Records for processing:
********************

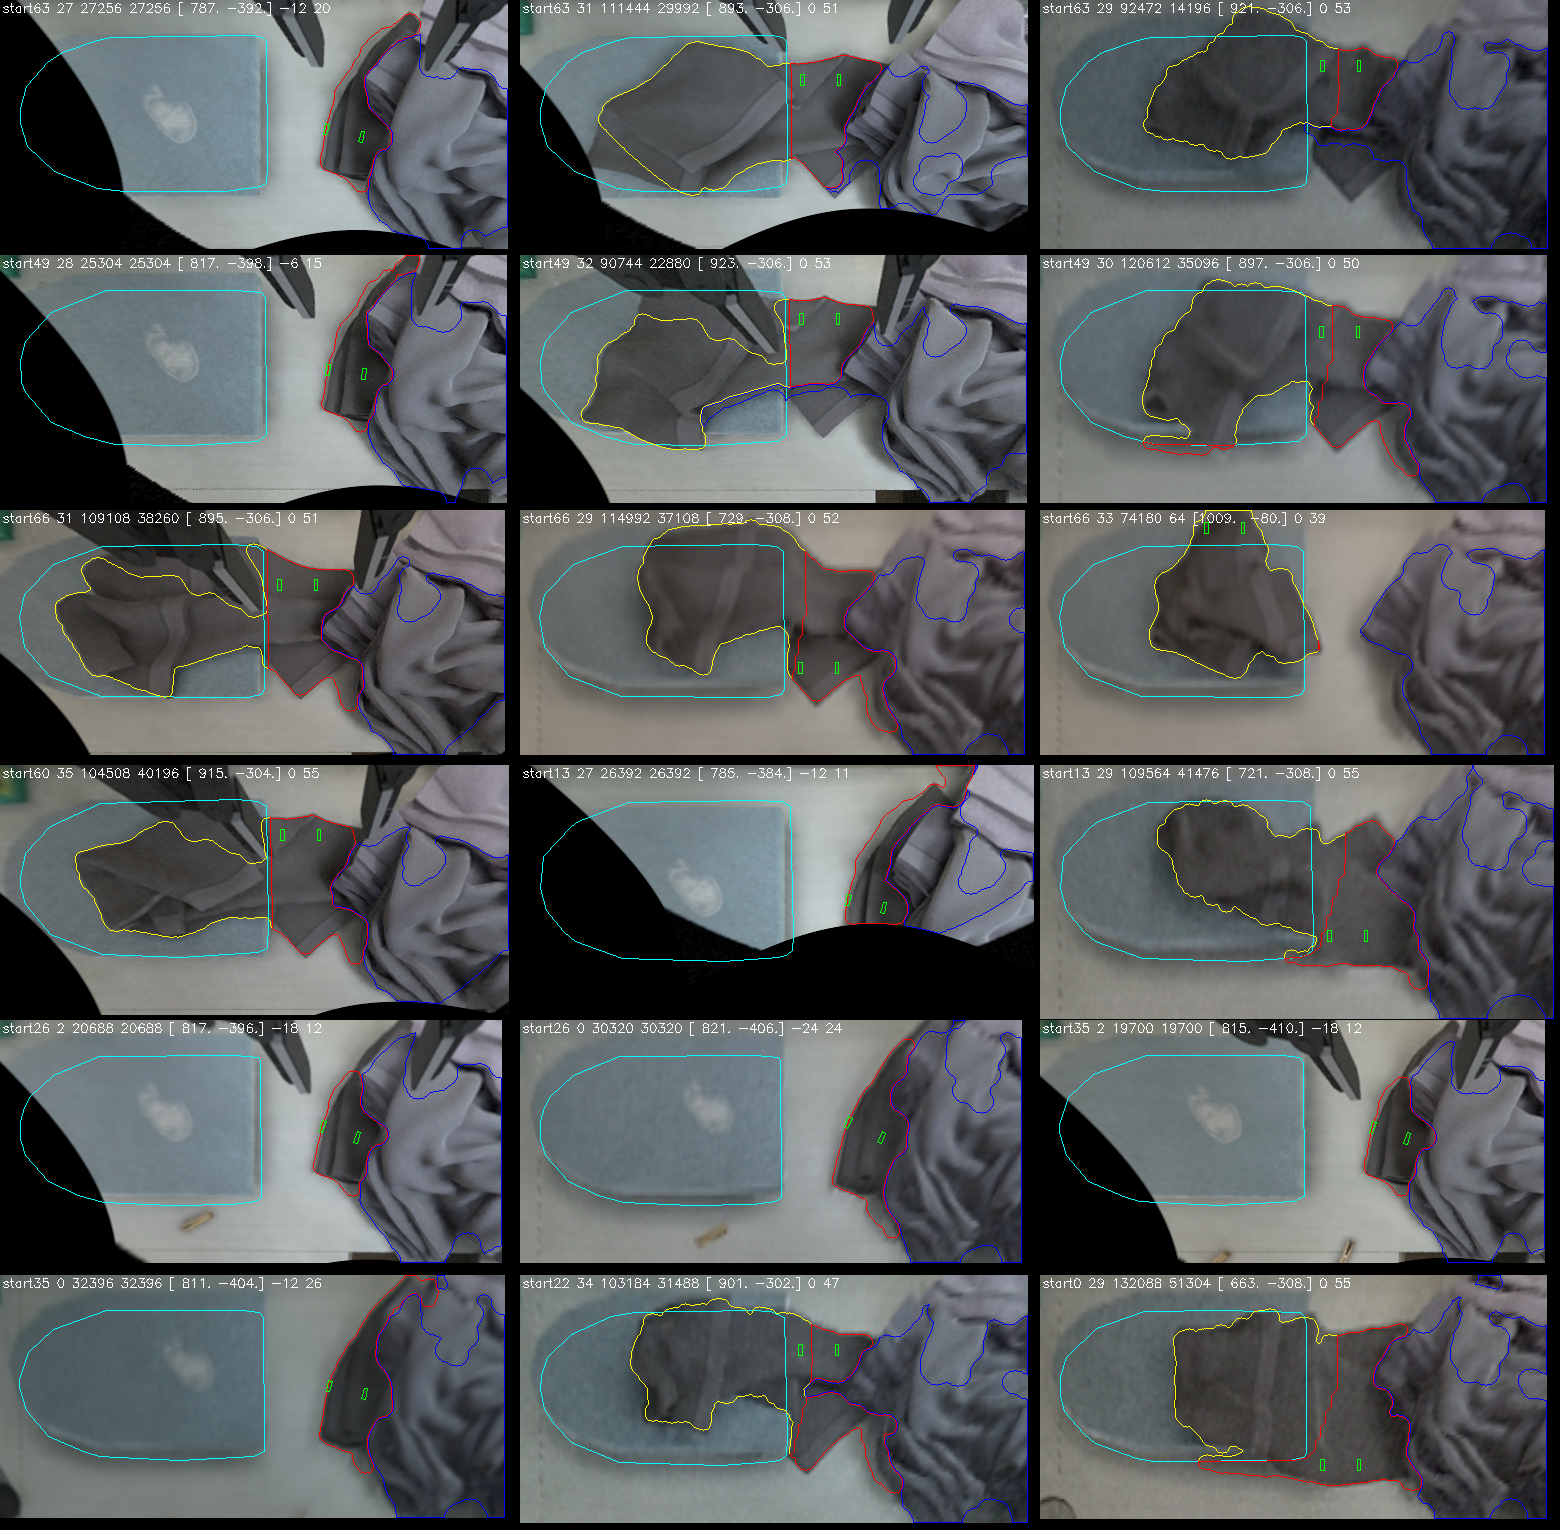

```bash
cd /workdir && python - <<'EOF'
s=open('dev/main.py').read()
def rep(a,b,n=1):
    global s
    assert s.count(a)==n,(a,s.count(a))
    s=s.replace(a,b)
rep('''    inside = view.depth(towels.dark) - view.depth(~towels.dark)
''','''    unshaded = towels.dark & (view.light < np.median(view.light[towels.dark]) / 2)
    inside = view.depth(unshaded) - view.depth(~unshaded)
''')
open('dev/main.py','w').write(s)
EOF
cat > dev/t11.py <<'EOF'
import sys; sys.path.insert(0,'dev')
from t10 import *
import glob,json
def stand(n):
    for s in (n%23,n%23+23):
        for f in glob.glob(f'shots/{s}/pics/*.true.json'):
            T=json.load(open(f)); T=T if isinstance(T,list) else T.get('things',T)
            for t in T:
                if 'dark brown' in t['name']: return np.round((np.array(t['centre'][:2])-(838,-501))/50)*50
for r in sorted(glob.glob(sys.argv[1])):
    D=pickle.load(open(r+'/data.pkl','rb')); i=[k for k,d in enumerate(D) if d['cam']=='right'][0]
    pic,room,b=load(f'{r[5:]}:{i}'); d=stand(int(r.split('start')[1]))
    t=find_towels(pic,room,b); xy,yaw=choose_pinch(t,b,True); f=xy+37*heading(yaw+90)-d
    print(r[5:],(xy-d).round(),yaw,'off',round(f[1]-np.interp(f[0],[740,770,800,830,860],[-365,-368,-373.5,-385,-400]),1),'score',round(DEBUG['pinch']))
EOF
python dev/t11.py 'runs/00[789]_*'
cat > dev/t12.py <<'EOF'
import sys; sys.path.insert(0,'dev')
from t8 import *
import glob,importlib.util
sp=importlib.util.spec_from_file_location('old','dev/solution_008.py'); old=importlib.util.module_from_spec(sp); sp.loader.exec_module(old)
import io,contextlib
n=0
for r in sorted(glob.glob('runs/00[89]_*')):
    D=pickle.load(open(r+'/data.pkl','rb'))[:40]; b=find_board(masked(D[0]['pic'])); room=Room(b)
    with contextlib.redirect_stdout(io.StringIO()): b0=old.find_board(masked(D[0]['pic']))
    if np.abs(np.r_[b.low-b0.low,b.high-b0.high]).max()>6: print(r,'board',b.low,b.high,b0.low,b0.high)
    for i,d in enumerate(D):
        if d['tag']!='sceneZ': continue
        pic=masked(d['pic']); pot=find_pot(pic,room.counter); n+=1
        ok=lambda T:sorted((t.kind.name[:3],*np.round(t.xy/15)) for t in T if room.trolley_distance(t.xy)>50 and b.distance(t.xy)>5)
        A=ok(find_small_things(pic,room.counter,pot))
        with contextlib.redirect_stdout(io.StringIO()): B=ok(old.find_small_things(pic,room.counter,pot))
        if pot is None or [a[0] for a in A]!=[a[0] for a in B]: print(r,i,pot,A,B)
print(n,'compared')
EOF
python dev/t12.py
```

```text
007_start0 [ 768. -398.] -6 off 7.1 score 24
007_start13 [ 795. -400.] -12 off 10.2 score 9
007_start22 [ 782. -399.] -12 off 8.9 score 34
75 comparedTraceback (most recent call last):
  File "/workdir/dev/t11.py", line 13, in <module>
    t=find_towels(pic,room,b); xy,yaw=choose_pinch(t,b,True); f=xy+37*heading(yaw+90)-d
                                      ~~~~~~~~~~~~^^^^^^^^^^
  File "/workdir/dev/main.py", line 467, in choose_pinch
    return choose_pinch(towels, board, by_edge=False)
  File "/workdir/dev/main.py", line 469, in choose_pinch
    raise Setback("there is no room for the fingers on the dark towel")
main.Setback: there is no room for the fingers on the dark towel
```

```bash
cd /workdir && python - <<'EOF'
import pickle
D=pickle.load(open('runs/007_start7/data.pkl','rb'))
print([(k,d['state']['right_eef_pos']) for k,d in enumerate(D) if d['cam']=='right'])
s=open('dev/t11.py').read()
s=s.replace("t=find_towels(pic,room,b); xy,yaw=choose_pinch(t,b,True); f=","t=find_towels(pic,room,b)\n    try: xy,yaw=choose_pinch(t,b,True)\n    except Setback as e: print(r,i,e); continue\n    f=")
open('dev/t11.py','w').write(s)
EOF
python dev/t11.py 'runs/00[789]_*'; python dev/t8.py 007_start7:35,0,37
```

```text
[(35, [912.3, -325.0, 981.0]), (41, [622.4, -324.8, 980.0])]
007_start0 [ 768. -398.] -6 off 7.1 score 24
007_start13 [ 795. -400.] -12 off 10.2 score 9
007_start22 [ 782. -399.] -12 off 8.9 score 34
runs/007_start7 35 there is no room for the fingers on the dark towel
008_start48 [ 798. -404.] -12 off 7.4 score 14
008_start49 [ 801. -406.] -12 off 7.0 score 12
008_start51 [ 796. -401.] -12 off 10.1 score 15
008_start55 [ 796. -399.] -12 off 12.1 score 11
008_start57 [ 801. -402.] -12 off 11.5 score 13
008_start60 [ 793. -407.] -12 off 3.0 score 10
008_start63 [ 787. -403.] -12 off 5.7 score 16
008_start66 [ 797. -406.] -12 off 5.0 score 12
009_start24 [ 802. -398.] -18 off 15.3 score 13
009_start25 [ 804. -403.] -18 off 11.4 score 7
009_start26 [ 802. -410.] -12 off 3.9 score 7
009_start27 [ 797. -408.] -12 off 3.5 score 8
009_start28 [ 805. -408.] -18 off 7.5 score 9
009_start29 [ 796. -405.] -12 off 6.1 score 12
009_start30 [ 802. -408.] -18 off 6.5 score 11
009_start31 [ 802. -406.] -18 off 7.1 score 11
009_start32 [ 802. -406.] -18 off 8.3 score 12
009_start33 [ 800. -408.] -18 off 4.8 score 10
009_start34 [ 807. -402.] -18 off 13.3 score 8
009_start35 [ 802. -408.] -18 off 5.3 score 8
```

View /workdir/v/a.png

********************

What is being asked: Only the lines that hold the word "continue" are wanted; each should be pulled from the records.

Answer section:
        if d['tag']!='sceneZ': continue
s=s.replace("t=find_towels(pic,room,b); xy,yaw=choose_pinch(t,b,True); f=","t=find_towels(pic,room,b)\n    try: xy,yaw=choose_pinch(t,b,True)\n    except Setback as e: print(r,i,e); continue\n    f=")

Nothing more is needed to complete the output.